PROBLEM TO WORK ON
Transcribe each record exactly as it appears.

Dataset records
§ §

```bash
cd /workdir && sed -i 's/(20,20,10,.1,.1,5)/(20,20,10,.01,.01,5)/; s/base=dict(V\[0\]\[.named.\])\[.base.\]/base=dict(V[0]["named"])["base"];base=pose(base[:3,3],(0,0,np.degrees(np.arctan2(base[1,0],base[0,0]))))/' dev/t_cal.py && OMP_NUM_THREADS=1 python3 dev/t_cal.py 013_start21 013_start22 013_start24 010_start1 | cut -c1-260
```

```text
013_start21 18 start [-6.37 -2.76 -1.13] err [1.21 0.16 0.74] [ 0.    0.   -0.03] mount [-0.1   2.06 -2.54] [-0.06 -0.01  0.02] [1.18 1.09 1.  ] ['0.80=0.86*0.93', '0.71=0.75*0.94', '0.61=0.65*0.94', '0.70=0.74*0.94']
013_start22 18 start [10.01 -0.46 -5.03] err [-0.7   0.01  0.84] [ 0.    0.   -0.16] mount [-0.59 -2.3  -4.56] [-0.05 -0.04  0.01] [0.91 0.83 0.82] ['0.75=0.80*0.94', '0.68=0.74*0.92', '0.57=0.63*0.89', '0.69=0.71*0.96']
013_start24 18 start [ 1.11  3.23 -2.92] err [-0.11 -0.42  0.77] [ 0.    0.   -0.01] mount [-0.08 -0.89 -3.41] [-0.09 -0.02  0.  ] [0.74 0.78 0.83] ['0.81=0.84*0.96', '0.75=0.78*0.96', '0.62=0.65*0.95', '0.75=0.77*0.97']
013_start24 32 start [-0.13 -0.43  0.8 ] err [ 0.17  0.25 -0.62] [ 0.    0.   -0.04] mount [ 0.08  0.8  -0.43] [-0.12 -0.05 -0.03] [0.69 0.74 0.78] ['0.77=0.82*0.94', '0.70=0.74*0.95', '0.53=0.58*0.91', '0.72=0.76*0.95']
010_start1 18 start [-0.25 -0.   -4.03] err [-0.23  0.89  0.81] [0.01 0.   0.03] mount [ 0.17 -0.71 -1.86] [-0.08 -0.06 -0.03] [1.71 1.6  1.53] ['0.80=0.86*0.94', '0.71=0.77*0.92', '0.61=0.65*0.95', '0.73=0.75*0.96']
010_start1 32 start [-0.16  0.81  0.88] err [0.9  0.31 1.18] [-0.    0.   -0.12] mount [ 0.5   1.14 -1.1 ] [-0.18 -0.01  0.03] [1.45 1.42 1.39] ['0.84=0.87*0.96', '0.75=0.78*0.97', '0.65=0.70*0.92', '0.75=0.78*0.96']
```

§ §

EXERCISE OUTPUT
```bash
cd /workdir && sed -i 's/(20,20,10,.1,.1,5)/(20,20,10,.01,.01,5)/; s/base=dict(V\[0\]\[.named.\])\[.base.\]/base=dict(V[0]["named"])["base"];base=pose(base[:3,3],(0,0,np.degrees(np.arctan2(base[1,0],base[0,0]))))/' dev/t_cal.py && OMP_NUM_THREADS=1 python3 dev/t_cal.py 013_start21 013_start22 013_start24 010_start1 | cut -c1-260
```

```text
013_start21 18 start [-6.37 -2.76 -1.13] err [1.21 0.16 0.74] [ 0.    0.   -0.03] mount [-0.1   2.06 -2.54] [-0.06 -0.01  0.02] [1.18 1.09 1.  ] ['0.80=0.86*0.93', '0.71=0.75*0.94', '0.61=0.65*0.94', '0.70=0.74*0.94']
013_start22 18 start [10.01 -0.46 -5.03] err [-0.7   0.01  0.84] [ 0.    0.   -0.16] mount [-0.59 -2.3  -4.56] [-0.05 -0.04  0.01] [0.91 0.83 0.82] ['0.75=0.80*0.94', '0.68=0.74*0.92', '0.57=0.63*0.89', '0.69=0.71*0.96']
013_start24 18 start [ 1.11  3.23 -2.92] err [-0.11 -0.42  0.77] [ 0.    0.   -0.01] mount [-0.08 -0.89 -3.41] [-0.09 -0.02  0.  ] [0.74 0.78 0.83] ['0.81=0.84*0.96', '0.75=0.78*0.96', '0.62=0.65*0.95', '0.75=0.77*0.97']
013_start24 32 start [-0.13 -0.43  0.8 ] err [ 0.17  0.25 -0.62] [ 0.    0.   -0.04] mount [ 0.08  0.8  -0.43] [-0.12 -0.05 -0.03] [0.69 0.74 0.78] ['0.77=0.82*0.94', '0.70=0.74*0.95', '0.53=0.58*0.91', '0.72=0.76*0.95']
010_start1 18 start [-0.25 -0.   -4.03] err [-0.23  0.89  0.81] [0.01 0.   0.03] mount [ 0.17 -0.71 -1.86] [-0.08 -0.06 -0.03] [1.71 1.6  1.53] ['0.80=0.86*0.94', '0.71=0.77*0.92', '0.61=0.65*0.95', '0.73=0.75*0.96']
010_start1 32 start [-0.16  0.81  0.88] err [0.9  0.31 1.18] [-0.    0.   -0.12] mount [ 0.5   1.14 -1.1 ] [-0.18 -0.01  0.03] [1.45 1.42 1.39] ['0.84=0.87*0.96', '0.75=0.78*0.97', '0.65=0.70*0.92', '0.75=0.78*0.96']
```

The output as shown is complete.